This paradigm has been used for a range of high-level cognitive tasks, such as social categorization (Freeman et al., 2008, 2013; Freeman & Ambady 2011; Cloutier et al., 2014), processing of grammatical aspect (Anderson et al., 2013), vowel discrimination (Farmer et al., 2009), cognitive flexibility (Dshemuchadse et al., 2015), intertemporal decision-making and delay discounting (Dshemuchadse et al., 2013; Scherbaum et al., 2013, 2016), multitasking (Scherbaum et al., 2015), stimulus-response compatibility (Flumini et al., 2014), lexical decision (Barca & Pezzulo, 2012), and response selection (Wifall et al., 2017). The vast majority of mouse-tracking studies employed the standard two-choice paradigm (Hehman et al., 2015), although some variants have been explored, mostly in a similar methodological frame (e.g., Anderson et al., 2013; Cloutier et al., 2014; Farmer, Anderson, & Spivey, 2007; Farmer, Anderson, & Spivey, 2007; Scherbaum et al., 2013, 2017; Koop & Johnson, 2011).
The current study
There are thus two broad categories of factors beyond the spatial attributes of an ultimate movement target that have been shown to influence the shape of motor responses. One category includes processes at the sensorimotor surfaces, evoked, for instance, by competing targets or salient distractors. The other one includes abstract cognitive tasks that evolve within neural domains remote from the sensorimotor level and that modulate motor decisions through learned links between actions and candidate solutions.
We aim to complement these previously studied factors with one that lies at the interface of high-level cognition and immediate perception. The experiments described here show that motor action is also influenced by attentional processes on a perceptual level that are integral components of a more abstract and complex cognitive task. We thus aim to observe signatures of the cognitive task directly, in an embodied and ecologically valid experimental setup where the cognitive task serves its proper role: using spatial language to identify objects in the world and thereby select movement targets.
Although we hope to reach situated cognition in general, our entry point is thus the “perceptual grounding” of spatial language in visual scenes. This task is sufficiently simple to be open to direct experimental assessment through movement, while also tapping into relational thinking, which implies a certain level of cognitive abstraction. Specifically, we ask participants to perceptually ground phrases about spatial relations such as “The green item to the left of the red one” by moving a cursor to the target that matches this description.
We have recently presented a neural process model that implements a neural mechanism for perceptual grounding of spatial and movement relations (Richter et al., 2014a, b, 2017). The model captures the processing steps that unfold in time when a relational phrase is linked to a visual scene. The structure of that model provided the heuristics for both the design and the expected outcome of the experiments we report. Before describing the experiments, we will therefore briefly summarize previous research into spatial language processing and sketch the neural model of relational grounding.
Spatial language
Spatial language helps disambiguate referent objects when feature-based language is insufficient. “The blue object”, for instance, may refer to either of two objects in Fig. 1 while “the blue object to the right of the green object” uniquely specifies a single object. Relational phrases like this consist of three components: a target object, corresponding to the blue object in the example; the relation itself, denoted by the spatial term (“right” in the example); and a reference object, which corresponds to the green object in the example. We focus on the deictic relations left, right, above, and below.

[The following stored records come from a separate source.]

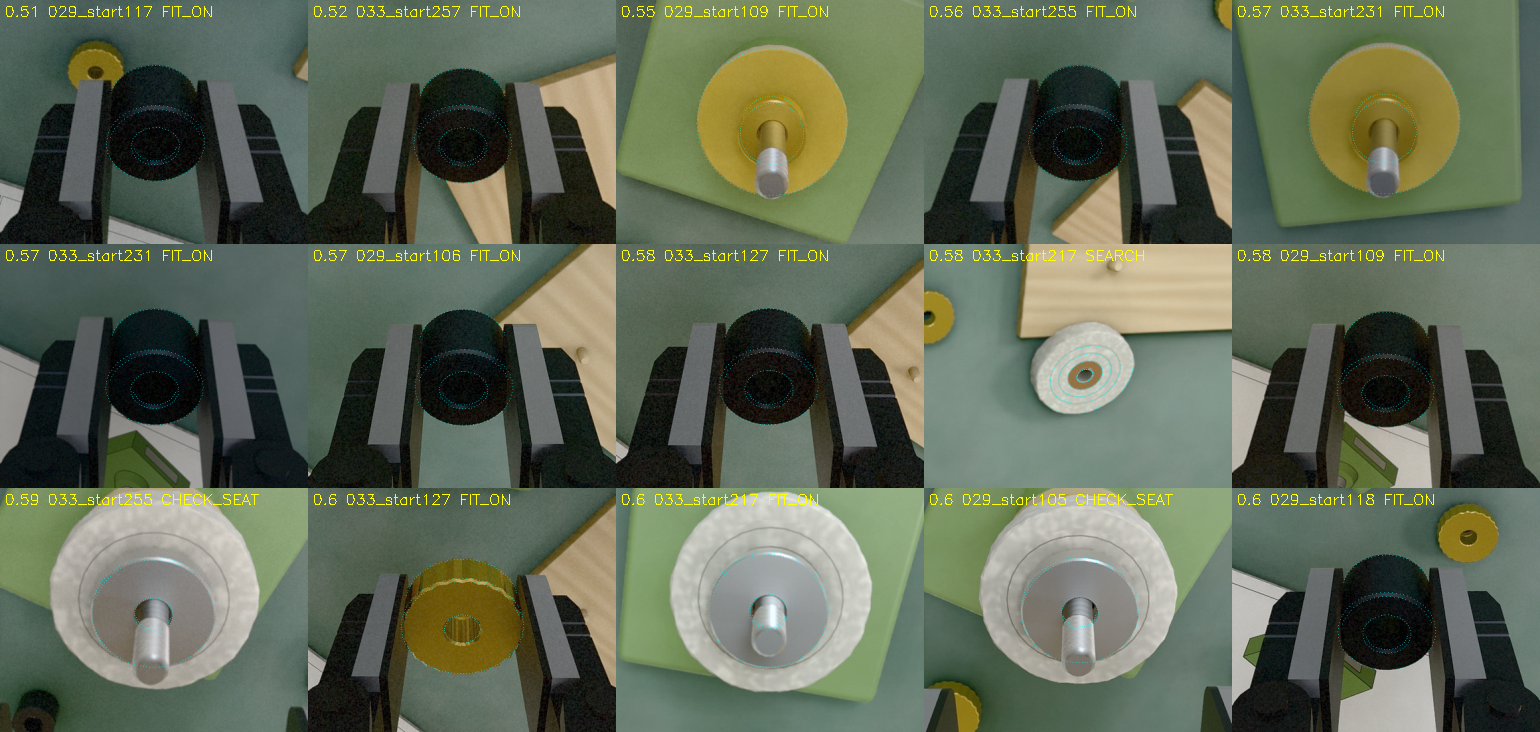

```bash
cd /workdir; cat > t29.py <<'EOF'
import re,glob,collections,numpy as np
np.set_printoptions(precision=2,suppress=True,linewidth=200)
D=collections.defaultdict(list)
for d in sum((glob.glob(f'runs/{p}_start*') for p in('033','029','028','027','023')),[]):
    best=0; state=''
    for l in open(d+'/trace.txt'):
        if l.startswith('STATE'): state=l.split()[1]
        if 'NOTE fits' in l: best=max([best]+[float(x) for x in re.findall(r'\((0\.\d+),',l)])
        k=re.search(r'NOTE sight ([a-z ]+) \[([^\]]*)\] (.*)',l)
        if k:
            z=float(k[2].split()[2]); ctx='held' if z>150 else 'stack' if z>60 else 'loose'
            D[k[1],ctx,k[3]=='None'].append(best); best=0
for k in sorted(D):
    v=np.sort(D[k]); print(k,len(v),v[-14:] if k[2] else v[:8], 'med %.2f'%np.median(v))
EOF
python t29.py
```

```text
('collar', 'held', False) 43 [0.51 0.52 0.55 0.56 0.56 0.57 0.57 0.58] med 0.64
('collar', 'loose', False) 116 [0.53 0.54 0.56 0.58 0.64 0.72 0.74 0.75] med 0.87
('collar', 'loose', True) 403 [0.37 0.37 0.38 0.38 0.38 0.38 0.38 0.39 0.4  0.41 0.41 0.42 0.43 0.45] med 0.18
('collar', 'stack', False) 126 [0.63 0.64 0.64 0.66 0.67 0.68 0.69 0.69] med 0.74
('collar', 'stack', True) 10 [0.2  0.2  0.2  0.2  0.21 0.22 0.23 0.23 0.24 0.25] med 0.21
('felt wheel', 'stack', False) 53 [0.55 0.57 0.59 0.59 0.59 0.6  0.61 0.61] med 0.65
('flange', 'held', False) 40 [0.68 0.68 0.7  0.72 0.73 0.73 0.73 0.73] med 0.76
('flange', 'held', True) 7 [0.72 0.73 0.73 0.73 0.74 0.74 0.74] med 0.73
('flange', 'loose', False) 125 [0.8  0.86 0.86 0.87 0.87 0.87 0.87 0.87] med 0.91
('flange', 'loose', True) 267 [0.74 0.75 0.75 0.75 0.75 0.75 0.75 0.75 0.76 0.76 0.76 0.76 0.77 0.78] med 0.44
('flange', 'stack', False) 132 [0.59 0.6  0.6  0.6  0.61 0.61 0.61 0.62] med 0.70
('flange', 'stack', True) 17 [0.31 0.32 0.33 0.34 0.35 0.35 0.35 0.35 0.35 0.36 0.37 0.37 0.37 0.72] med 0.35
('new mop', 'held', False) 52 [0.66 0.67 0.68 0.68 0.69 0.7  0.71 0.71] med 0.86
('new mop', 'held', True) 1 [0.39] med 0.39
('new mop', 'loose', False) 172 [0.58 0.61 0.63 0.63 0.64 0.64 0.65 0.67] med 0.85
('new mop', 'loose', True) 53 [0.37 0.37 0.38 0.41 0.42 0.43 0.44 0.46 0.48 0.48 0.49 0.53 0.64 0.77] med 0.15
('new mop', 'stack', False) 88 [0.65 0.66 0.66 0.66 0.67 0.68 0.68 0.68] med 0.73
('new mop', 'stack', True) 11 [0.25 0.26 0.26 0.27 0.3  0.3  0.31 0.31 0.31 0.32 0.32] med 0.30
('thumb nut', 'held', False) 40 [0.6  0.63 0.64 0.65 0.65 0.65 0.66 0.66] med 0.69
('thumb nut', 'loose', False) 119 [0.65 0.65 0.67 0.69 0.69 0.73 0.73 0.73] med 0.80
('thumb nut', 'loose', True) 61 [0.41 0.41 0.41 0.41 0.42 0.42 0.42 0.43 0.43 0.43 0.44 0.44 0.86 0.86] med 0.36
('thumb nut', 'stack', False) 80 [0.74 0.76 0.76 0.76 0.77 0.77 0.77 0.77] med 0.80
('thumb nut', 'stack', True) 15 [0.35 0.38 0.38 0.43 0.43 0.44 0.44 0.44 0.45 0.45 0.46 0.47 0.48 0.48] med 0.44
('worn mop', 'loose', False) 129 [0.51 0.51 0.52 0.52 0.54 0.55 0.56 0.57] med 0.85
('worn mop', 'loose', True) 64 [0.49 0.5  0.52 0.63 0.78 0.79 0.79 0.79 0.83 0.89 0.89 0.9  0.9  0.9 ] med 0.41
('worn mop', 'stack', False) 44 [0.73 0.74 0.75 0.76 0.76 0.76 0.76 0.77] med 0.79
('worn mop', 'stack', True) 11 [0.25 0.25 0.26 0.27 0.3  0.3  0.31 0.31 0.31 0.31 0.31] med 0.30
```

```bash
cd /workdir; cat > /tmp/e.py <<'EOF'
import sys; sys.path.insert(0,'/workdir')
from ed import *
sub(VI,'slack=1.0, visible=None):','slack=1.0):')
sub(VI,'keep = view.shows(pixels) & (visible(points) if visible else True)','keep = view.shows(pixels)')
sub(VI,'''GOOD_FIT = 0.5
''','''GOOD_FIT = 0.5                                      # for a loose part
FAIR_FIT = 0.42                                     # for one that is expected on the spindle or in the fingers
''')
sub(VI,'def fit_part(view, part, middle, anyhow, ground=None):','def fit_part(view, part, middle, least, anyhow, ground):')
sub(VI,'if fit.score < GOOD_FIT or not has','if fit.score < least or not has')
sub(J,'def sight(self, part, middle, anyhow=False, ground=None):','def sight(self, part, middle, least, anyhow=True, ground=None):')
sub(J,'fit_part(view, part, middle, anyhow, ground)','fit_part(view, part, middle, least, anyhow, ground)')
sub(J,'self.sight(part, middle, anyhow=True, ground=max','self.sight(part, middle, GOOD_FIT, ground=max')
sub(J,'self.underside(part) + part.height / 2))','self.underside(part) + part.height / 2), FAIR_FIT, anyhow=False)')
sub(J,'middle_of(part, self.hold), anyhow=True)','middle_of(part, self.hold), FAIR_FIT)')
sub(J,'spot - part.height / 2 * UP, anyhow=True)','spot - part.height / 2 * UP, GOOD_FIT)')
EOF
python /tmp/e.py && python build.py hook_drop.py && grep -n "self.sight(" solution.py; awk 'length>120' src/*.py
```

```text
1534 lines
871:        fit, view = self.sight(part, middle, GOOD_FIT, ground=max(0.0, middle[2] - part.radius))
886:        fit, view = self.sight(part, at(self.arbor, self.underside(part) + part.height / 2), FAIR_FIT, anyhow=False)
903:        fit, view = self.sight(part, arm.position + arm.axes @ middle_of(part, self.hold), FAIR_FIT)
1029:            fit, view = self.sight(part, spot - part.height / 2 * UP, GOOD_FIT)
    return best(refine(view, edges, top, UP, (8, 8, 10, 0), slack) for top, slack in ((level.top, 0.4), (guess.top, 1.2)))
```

Linking a spatial phrase that describes a deictic relation to a configuration of objects in the visual environment requires multiple computational steps, as analyzed by Logan and Sadler (1996). First, the two arguments of a relation must be linked to the locations of the corresponding objects in a perceptual representation. Logan and Sadler (1996) call this spatial indexing. Second, the parameters of the reference frame must be set. For deictic relations, the origin of the reference frame is centered on the reference object, while its other parameters, including scale, direction, and orientation, remain congruent with the viewer’s reference frame. Third, a spatial template must be imposed on the reference object within the adjusted reference frame. This template is specific to the relation in question and indicates the goodness of fit for different locations in space relative to the reference object. Finally, the goodness of fit must be assessed for the target object by matching its position to the spatial template.
It is evident from this framework that spatial relations are not instantly available throughout the visual field, which is likewise suggested by the combinatorial explosion of possible relations when many objects are present (Franconeri et al., 2012). In line with this, empirical evidence suggests that evaluating visual relations involves the sequential processing of objects and relational pairs. Most importantly, the classical notion that localizing features in the visual environment requires focused attention (Treisman & Gelade, 1980) entails that spatial indexing does so as well. This is backed up by a stronger engagement of selective attention when locations of visual targets are to be reported rather than merely detected (Hyun et al., 2009). EEG data likewise support this conclusion. When participants saw two visual stimuli and judged their spatial relation, EEG showed attention shifts between them, despite the instruction to focus on both items at the same time, showing that either stimulus needed to be sequentially selected to evaluate their relation (Franconeri et al., 2012).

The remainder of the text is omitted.